Harassing Scientists -- "a full-scale assault on the
integrity of the researcher"


Packaging Science -- "commissioning review articles that
purport to summarize existing research on a topic but... portray existing
research in the light most favorable to the sponsor."


Spinning Research -- "portraying damaging research as
'fatally flawed'...to generate pressure on decision-makers to discount
it."
(p. 39-40)

The authors recognized that big business and advocacy groups could both be at fault for bending the science to meet their pre-conceived ideas. When looking at Lyme medical information, we have to constantly ask, Who is telling me this? How do they know this? Do their definitions of the disease and its treatment fit with what is known?

When presented with the facts, we need to adjust our thinking, not the data.


McGarity, T.O. and Wagner, W.E. (2008) Bending Science: How Special Interests Corrupt Public Health Research. Cambridge, MA: Harvard University Press.

Saturday, January 31, 2009

Paul Farmer on Infectious Diseases

Pulitzer Prize-winning author Tracy Kidder wrote Mountains Upon Mountains in 2003, tracing the work of Dr. Paul Farmer, anthropologist and epidemiologist, winner of the MacArthur "genius grant," who has worked with some of the poorest patient populations in the world, as well as some of the most prosperous in Boston.

Statements made about tuberculosis treatment in the book are most interesting.

From Chapter 13:

Meager incomes don't guarantee abysmal health statistics, but
the two usually go together....One-third of humanity, have TB bacilli in
their bodies, but the disease tends to remain latent. It multiplies into
bone-eating, lung-consuming illness in only about 10 percent of the
infected. The likelihood of getting sick increases greatly, though, for
those who suffer from malnutrition or various diseases...

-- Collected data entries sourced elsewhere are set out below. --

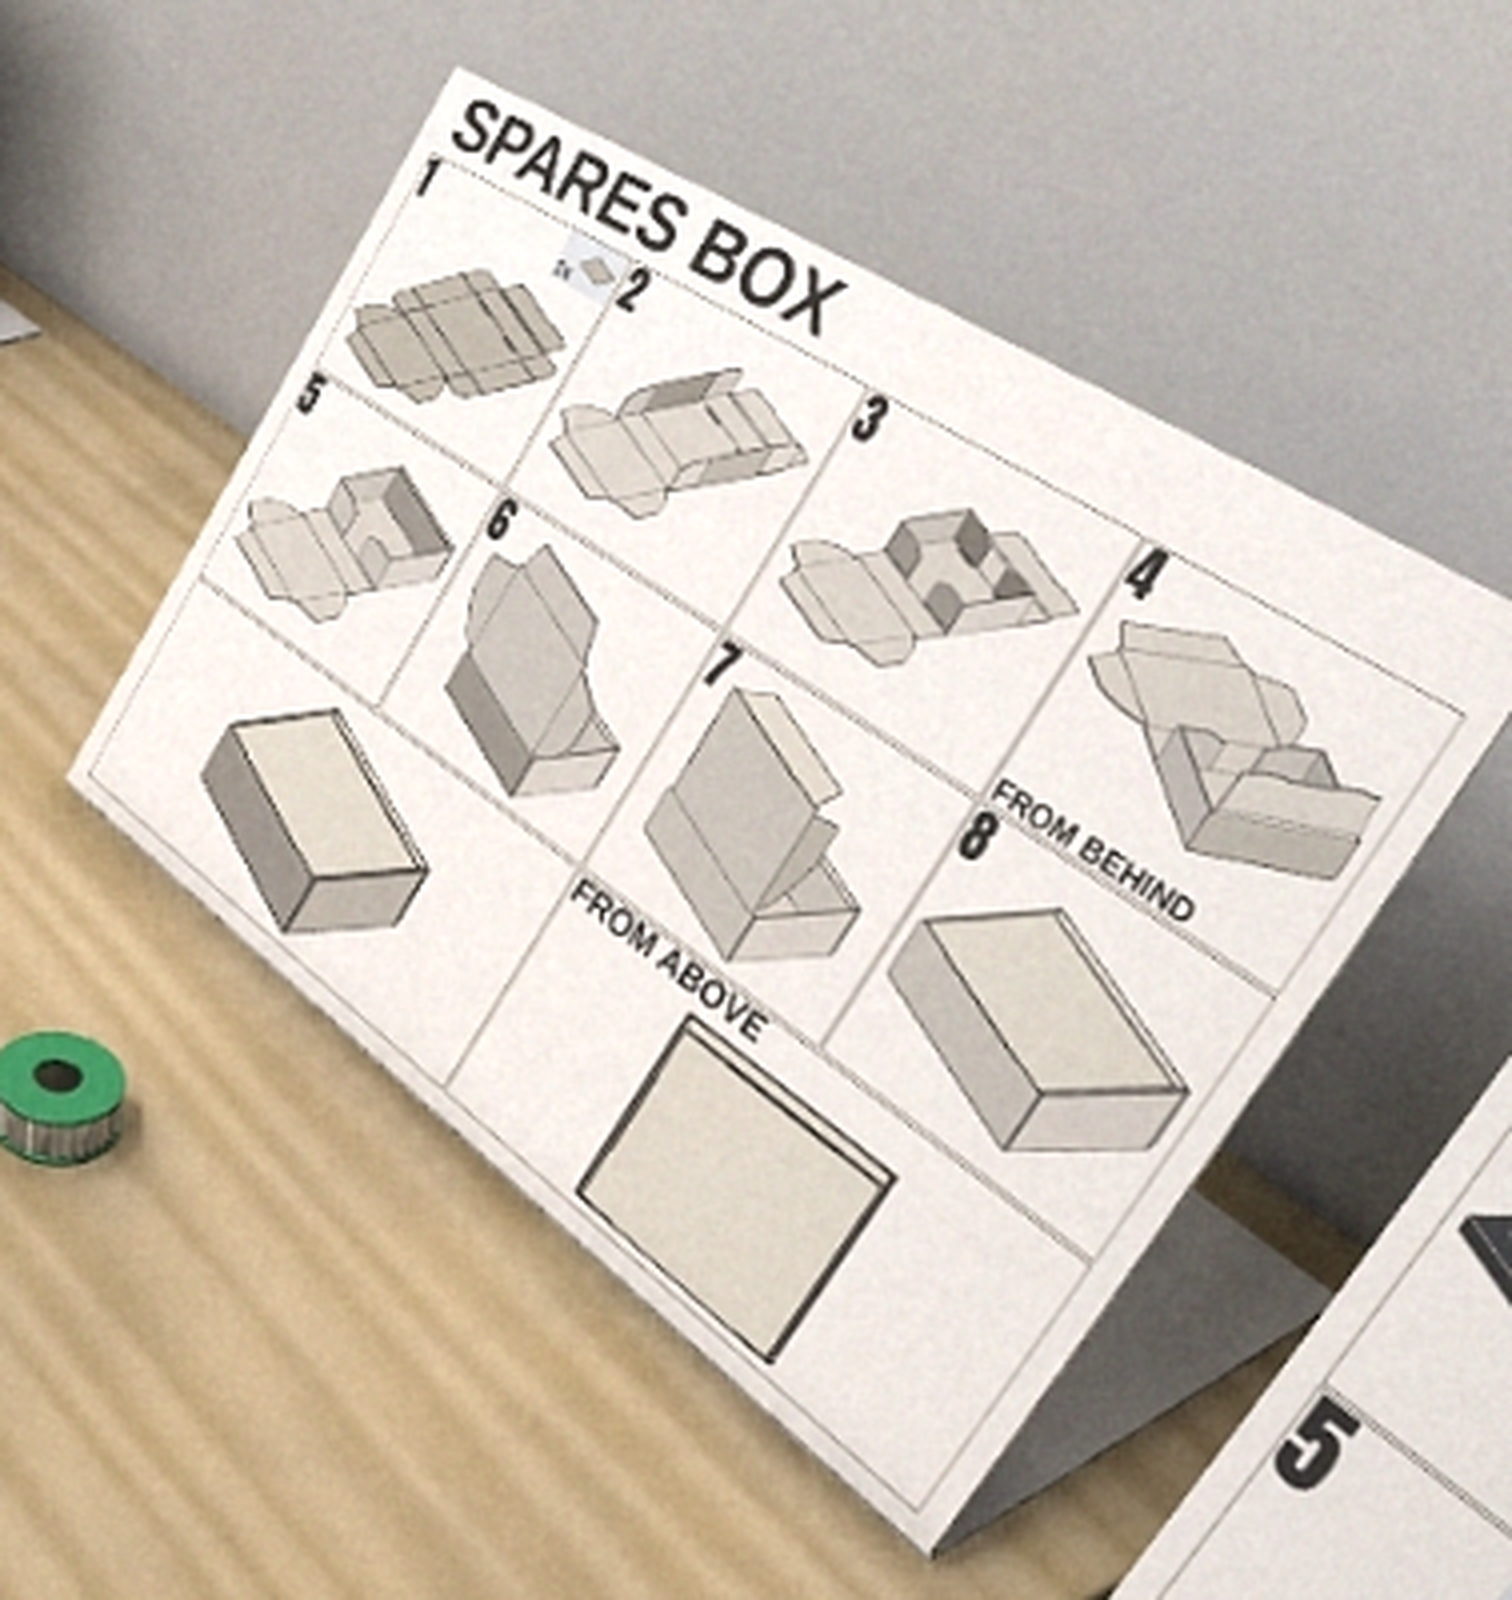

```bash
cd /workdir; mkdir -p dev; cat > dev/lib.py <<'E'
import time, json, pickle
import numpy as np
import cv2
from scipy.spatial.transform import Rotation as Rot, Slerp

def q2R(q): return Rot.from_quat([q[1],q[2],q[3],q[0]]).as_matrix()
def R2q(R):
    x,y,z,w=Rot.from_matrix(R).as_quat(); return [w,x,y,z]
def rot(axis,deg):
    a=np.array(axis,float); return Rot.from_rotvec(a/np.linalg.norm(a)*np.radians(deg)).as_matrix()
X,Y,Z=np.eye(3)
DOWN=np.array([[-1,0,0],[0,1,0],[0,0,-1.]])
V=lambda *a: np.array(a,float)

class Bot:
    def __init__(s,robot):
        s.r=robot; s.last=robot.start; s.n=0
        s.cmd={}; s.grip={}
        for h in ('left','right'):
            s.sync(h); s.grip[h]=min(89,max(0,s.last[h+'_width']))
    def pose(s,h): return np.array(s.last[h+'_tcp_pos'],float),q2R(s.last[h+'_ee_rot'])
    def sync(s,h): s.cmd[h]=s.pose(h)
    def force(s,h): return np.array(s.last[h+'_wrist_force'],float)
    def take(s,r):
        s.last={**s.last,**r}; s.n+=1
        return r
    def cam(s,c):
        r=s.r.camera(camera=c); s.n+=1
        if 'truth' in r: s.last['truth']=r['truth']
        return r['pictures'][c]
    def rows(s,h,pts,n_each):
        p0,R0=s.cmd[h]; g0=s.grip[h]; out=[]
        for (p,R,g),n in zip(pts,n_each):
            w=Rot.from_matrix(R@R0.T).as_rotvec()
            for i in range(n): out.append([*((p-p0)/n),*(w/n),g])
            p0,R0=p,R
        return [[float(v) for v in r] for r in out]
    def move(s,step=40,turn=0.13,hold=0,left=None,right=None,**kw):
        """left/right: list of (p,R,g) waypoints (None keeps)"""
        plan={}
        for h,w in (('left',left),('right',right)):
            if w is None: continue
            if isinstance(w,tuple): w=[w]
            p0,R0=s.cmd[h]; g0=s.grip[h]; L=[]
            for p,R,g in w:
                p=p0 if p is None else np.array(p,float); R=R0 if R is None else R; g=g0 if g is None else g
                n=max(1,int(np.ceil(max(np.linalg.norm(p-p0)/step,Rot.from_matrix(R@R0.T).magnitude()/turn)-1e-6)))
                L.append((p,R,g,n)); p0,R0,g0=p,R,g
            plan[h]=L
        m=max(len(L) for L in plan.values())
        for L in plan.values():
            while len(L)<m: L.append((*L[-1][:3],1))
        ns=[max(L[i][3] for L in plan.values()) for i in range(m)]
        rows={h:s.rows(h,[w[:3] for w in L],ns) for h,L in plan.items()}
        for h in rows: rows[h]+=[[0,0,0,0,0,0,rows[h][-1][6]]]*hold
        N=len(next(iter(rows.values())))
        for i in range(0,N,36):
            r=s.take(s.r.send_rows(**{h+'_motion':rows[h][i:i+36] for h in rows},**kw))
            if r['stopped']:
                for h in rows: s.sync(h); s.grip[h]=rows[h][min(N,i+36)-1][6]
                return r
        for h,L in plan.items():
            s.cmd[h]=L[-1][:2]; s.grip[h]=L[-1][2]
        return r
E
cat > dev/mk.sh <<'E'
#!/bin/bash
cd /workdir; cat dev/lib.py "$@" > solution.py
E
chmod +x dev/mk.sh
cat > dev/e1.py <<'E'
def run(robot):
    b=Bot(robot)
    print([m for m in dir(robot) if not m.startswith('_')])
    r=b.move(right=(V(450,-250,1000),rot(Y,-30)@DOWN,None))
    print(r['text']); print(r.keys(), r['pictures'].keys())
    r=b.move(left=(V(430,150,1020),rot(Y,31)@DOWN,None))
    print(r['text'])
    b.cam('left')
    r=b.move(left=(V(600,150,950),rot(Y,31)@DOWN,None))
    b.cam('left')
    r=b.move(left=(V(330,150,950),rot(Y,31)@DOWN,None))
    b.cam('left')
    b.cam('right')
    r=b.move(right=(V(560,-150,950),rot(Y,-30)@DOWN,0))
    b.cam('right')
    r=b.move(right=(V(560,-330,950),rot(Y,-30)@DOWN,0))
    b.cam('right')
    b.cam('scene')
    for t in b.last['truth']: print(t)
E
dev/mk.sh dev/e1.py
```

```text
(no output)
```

Though I wouldn't necessarily equate Lyme patients in the US with Tuberculosis patients in Haiti, a few similarities are present. Both diseases seem to be latent in many patients, coming out due to malnutrition or coinfection. (Many Lyme patients seem to lack vital nutrients, perhaps due to the infection itself.) And with Lyme patients unable to get diagnosed or treated, due to our healthcare system and the disbelief in chronic Lyme, Americans are often healthcare poor when it comes to Lyme disease.

What is the answer? In Haiti, the answer to TB is antibiotics. When the disease is resistent to a single course of one antibiotic, then multiple stronger antibiotics are given, for as long as two years.

So what is the answer for Lyme patients?

Kidder, T. (2003). Mountains upon Mountains. NY: Random House.